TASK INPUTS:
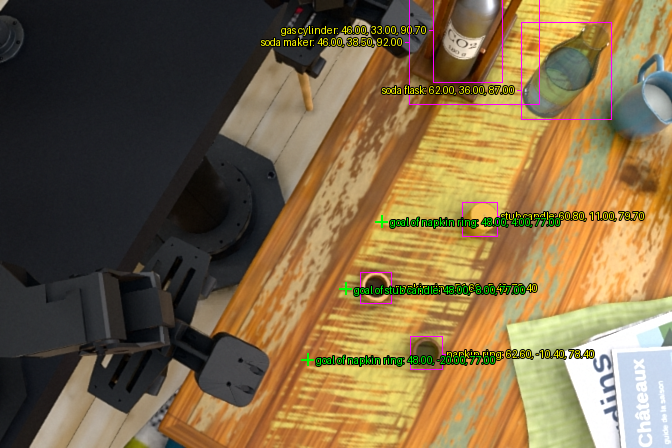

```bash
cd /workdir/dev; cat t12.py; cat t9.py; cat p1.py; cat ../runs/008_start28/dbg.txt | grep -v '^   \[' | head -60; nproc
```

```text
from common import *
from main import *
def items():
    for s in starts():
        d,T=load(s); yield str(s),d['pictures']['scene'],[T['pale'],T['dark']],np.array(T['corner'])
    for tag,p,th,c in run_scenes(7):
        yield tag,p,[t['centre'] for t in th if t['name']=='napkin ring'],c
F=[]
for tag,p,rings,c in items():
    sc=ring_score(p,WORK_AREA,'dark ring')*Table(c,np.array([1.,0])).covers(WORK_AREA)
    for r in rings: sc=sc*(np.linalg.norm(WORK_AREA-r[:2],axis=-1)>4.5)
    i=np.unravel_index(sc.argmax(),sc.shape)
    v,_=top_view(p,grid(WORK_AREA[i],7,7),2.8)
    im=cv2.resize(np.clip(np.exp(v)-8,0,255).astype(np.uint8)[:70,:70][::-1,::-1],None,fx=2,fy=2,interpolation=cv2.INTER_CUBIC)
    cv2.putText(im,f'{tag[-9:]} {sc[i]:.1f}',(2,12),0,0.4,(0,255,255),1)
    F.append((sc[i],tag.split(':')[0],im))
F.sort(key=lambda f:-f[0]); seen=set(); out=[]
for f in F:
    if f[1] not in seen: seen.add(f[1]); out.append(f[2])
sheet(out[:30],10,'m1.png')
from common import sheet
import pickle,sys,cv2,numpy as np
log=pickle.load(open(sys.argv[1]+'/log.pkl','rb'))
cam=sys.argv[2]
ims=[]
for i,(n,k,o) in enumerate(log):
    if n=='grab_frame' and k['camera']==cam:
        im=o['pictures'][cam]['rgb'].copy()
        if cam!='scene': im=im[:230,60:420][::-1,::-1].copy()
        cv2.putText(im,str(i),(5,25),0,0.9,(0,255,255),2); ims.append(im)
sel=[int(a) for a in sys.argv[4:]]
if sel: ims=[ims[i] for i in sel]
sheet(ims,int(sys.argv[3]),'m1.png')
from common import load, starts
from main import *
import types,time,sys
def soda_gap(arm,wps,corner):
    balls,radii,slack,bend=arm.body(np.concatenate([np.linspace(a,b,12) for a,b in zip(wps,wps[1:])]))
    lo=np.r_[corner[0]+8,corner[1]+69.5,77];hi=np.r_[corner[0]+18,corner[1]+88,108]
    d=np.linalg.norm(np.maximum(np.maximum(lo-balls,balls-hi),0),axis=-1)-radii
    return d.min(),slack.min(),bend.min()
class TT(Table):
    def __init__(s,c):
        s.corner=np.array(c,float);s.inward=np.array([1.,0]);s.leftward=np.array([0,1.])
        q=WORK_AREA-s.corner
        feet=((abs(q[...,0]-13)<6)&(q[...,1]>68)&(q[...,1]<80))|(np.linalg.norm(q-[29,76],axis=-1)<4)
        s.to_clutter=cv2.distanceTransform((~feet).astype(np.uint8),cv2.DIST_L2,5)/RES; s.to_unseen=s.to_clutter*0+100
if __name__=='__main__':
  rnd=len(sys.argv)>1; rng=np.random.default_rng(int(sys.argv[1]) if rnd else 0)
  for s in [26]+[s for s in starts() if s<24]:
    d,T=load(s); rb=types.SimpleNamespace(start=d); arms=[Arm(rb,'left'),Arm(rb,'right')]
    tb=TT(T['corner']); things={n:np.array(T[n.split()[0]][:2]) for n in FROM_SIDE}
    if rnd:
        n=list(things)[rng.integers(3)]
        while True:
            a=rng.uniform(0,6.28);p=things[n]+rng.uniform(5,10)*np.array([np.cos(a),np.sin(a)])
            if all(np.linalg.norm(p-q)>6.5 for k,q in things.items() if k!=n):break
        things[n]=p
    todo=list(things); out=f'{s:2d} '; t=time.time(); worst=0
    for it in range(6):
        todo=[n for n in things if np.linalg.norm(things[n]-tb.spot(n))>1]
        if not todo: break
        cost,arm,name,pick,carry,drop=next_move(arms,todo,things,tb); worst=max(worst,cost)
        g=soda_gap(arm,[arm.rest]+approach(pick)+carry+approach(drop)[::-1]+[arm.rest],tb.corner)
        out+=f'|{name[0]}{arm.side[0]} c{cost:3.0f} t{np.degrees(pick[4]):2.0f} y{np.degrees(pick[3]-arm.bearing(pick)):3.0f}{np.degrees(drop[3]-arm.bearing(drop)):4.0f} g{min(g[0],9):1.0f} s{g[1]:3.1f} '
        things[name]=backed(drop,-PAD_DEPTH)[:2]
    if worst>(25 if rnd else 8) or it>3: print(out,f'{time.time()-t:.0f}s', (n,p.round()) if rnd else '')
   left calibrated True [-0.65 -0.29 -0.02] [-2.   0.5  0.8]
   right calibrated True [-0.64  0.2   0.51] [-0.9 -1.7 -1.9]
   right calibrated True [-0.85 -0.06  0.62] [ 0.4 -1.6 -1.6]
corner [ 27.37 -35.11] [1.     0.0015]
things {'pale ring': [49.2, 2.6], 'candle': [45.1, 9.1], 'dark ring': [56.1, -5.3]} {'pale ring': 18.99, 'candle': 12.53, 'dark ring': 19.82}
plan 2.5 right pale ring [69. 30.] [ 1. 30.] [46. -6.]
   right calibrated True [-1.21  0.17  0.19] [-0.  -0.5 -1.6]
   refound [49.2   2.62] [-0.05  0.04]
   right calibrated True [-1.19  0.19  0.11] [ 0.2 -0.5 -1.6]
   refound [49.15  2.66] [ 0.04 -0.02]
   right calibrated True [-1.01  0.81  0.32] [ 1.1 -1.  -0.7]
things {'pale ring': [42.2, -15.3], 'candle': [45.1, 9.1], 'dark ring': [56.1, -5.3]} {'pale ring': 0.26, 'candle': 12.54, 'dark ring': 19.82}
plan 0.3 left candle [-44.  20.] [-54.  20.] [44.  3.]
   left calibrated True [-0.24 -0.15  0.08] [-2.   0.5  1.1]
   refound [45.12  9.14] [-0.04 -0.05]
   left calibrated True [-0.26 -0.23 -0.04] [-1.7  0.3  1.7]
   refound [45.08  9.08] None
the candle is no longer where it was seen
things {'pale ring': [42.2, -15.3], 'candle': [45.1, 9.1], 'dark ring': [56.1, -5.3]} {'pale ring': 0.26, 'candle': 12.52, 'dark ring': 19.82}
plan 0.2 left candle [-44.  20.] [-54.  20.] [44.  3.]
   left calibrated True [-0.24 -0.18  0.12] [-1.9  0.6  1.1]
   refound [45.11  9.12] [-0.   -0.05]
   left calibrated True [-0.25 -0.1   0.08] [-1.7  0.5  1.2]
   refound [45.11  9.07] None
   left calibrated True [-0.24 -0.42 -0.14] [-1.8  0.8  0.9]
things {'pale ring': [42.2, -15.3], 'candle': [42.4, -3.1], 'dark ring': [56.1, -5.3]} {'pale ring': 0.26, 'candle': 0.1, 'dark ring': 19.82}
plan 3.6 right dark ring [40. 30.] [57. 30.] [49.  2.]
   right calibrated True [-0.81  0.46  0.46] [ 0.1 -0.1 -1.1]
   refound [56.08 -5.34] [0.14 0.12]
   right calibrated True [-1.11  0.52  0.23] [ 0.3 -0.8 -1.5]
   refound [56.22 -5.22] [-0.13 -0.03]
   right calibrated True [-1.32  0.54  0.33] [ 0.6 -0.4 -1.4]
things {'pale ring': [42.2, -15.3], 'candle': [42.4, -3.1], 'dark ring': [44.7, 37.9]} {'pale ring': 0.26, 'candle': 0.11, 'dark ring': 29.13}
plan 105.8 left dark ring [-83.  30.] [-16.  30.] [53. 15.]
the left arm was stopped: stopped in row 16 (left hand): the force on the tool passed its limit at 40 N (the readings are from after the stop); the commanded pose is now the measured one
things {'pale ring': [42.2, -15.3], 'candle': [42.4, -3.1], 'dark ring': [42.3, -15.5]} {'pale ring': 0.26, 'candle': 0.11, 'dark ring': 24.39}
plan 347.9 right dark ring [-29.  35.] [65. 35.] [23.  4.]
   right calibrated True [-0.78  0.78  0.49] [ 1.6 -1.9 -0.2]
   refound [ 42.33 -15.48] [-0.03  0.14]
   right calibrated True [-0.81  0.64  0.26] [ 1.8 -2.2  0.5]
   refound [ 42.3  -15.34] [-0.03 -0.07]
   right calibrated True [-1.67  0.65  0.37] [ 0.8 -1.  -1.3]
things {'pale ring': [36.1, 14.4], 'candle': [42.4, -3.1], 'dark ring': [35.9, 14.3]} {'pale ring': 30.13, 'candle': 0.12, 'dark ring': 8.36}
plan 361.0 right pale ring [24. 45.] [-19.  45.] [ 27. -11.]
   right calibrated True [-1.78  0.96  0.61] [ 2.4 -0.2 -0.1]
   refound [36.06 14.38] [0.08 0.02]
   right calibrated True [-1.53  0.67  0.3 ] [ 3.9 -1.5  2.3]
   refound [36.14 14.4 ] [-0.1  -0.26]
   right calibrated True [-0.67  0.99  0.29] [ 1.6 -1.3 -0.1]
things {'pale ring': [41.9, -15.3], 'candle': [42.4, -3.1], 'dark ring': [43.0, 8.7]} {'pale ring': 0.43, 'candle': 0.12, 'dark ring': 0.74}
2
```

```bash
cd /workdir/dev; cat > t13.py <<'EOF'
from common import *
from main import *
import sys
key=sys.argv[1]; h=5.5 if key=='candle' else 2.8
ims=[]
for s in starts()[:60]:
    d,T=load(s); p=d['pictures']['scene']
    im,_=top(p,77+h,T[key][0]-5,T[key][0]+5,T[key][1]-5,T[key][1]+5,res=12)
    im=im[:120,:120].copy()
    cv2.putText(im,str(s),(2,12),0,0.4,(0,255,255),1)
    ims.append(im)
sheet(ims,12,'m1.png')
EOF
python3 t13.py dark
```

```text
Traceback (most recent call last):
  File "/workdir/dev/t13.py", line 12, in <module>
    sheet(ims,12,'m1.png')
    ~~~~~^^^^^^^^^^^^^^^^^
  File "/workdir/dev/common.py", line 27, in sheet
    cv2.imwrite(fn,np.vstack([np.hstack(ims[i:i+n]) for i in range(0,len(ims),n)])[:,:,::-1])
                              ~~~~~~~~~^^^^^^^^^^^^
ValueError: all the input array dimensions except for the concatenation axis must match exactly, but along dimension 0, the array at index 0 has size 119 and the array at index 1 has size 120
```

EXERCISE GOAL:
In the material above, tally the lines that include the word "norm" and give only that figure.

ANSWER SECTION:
5